JAYAPURA, KOMPAS — Program aksi pencegahan korupsi di 28 kabupaten dan 1 kota di Provinsi Papua, yang dilakukan sejak 2016 hingga kini belum berjalan optimal. Dari sejumlah program aksi pencegahan yang disiapkan, yang telah terlaksana rata-rata hanya mencapai 20 persen.
Hal tersebut disampaikan Koordinator Program Pencegahan Korupsi di Provinsi Papua Komisi Pemberantasan Korupsi (KPK) Maruli Tua saat dihubungi dari Jayapura, Kamis (15/11/2018). Dia mengatakan, Papua termasuk salah satu provinsi di Indonesia dengan persentase pencegahan korupsi terendah. Sementara, pelaksanaan di DKI Jakarta sudah mencapai 70 persen.
KPK memberikan pendampingan bagi Provinsi Papua dalam program aksi pencegahan korupsi yang meliputi penggunaan aplikasi e-government, penguatan kapasitas inspektorat dan aparatur sipil negara, serta optimalisasi pendapatan daerah.

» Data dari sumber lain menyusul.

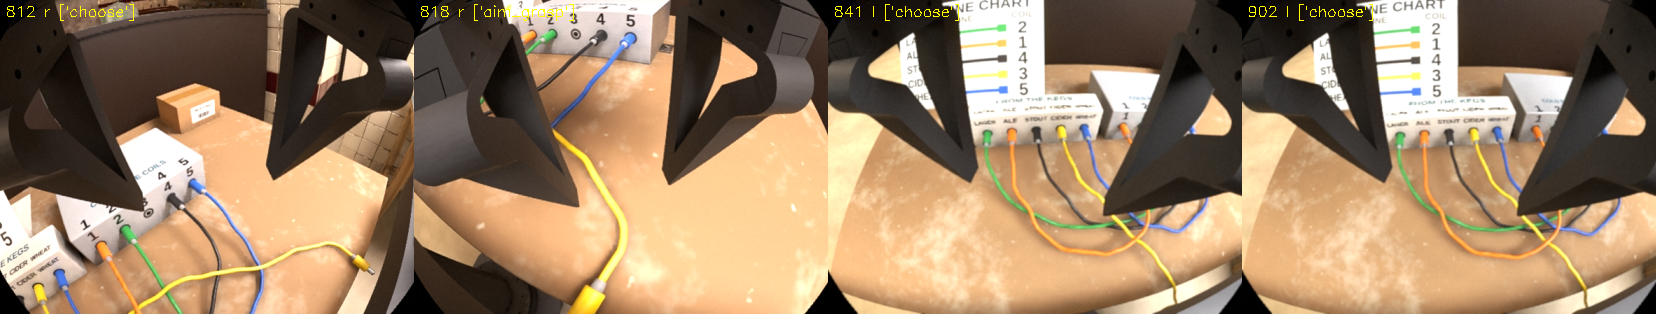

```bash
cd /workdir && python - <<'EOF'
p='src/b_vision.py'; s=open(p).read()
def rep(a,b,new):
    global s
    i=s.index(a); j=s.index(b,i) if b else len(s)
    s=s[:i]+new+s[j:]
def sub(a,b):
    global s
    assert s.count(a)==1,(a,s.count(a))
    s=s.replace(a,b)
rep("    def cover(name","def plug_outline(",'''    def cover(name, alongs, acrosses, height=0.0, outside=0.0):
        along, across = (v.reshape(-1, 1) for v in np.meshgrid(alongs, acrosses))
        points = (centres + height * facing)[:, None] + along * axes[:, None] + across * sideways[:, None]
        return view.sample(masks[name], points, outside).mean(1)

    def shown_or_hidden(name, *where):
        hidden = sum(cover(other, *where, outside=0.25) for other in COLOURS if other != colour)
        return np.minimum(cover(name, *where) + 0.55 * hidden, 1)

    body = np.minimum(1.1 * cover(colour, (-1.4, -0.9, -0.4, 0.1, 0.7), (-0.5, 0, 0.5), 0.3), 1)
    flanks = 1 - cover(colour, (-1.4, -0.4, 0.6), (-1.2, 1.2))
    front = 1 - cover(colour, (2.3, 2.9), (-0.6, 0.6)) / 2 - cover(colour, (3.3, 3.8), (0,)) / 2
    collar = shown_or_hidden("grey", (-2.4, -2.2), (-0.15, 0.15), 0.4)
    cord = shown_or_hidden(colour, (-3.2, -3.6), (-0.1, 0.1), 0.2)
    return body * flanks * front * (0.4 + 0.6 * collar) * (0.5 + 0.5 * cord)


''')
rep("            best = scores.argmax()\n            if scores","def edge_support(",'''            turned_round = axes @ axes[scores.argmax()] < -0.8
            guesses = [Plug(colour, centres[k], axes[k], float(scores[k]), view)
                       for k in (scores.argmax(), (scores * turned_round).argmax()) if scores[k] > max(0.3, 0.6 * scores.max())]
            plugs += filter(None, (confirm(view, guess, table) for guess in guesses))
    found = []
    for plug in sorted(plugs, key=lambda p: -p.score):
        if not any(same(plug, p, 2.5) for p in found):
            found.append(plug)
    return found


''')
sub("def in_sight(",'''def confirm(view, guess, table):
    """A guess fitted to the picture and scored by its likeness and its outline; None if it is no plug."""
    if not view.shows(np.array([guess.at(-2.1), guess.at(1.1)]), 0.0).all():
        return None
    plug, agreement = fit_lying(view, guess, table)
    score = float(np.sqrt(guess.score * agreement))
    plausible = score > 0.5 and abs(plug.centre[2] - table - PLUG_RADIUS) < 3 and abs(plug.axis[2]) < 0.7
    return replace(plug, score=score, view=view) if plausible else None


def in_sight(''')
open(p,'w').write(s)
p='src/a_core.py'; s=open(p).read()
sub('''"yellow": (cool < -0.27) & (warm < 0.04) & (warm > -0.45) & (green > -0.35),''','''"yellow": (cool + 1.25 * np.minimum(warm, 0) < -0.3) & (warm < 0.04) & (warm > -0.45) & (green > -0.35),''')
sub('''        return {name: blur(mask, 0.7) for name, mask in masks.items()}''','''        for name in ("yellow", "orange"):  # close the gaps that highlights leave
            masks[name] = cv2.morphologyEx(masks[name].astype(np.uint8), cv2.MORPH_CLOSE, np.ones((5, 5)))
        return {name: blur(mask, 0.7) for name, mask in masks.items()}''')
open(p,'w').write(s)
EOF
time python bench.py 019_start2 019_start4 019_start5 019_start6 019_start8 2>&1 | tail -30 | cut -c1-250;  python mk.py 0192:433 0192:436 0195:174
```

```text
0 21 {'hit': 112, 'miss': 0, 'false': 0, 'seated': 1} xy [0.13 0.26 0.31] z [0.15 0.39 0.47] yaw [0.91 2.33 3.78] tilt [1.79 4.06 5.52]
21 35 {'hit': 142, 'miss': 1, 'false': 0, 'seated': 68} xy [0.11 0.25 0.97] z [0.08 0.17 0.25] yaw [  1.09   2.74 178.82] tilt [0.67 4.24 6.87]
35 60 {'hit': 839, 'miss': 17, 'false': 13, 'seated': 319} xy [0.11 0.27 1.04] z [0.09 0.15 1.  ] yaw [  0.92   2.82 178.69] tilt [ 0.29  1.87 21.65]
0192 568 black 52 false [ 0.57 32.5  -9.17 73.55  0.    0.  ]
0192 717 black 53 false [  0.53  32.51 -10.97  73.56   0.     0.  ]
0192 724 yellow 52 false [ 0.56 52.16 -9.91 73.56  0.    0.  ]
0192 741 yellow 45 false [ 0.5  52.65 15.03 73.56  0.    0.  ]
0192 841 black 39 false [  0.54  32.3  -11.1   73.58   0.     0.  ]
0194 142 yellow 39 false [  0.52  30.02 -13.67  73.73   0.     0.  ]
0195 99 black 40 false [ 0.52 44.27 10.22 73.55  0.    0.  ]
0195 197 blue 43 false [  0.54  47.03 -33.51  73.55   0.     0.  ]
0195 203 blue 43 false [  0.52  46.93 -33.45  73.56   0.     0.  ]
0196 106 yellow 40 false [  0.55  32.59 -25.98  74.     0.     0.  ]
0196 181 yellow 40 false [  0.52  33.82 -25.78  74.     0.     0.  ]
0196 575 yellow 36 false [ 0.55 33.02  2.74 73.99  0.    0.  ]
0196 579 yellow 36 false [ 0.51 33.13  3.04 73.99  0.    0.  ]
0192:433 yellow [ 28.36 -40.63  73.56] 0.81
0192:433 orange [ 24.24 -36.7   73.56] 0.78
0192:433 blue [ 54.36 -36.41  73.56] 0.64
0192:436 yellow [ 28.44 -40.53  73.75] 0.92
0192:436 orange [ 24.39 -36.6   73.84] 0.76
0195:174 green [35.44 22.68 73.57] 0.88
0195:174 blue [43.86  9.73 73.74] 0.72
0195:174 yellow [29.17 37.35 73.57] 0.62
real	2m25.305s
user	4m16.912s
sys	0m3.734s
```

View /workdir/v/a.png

Aplikasi e-government terdiri atas tiga sistem, yakni perencanaan dan penganggaran, perizinan investasi, dan pendapatan daerah. Sistem perencanaan terdiri atas e-PapuaPuMusrenbang, e-PapuaPuRencana, dan e-PapuaPuAnggaran. Adapun sistem perizinan investasi melalui e-PapuaPerizinanOnline dan sistem pendapatan daerah melalui e-Samsat.
Dari catatan KPK, kata Maruli, program aksi pencegahan korupsi yang belum berjalan optimal di antaranya seperti di Mimika, Tolikara, dan Nduga. ”Sementara, instansi di jajaran Pemprov Papua telah melaksanakan program pencegahan dengan baik,” ujar Maruli.
Ia menuturkan, penyebab rendahnya persentase program aksi pencegahan korupsi di Papua antara lain belum adanya komitmen kepala daerah, masalah ketersediaan infrastruktur seperti layanan kelistrikan, dan kompetensi aparatur sipil negara yang belum memadai.
”Penggunaan aplikasi e-government di Tolikara masih terkendala layanan listrik. Sering terjadi pemadaman listrik di sana. Menurut rencana, kami akan bertemu pihak PLN untuk membahas masalah ini,” tutur Maruli.
Ia pun menegaskan, KPK akan menggunakan upaya penegakan hukum lain apabila pemerintah daerah terkesan tidak serius dalam melaksanakan program pencegahan korupsi.
Sementara itu, Kepala Badan Perencanaan Pembangunan Daerah (Bappeda) Provinsi Papua Muhammad Musaad mengakui pihaknya telah mengimplementasikan aplikasi e-planning dan e-budgeting demi terciptanya pengelolaan anggaran yang transparan dan tepat sasaran.
”Aplikasi e-government biasanya juga diterapkan dalam rencana penganggaran dana otonomi khusus. Hal ini merupakan wujud sinergi Pemprov Papua bersama KPK,” kata Musaad.
Ia pun menambahkan, Gubernur Papua Lukas Enembe bersama 28 bupati dan 1 wali kota telah menandatangani kesepakatan terkait komitmen bersama dalam pelaksanaan program pencegahan korupsi di tanah Papua.
”Seharusnya komitmen ini dilaksanakan seluruh kepala daerah di 28 kabupaten dan 1 kota sebab sangat fundamental untuk menciptakan pengelolaan yang efektif,” katanya.
Sementara itu, berdasarkan data dari Direktorat Reserse Kriminal Khusus Polda Papua, selama periode Januari-Oktober 2018, terdapat tujuh kasus korupsi yang ditangani penyidik. Adapun total kerugian negara mencapai Rp 470 miliar.
Sebanyak 11 tersangka telah ditetapkan dalam tujuh perkara dugaan korupsi itu. Lima tersangka di antaranya adalah aparatur sipil negara. Adapun upaya pengembalian kerugian negara baru mencapai Rp 50,3 miliar.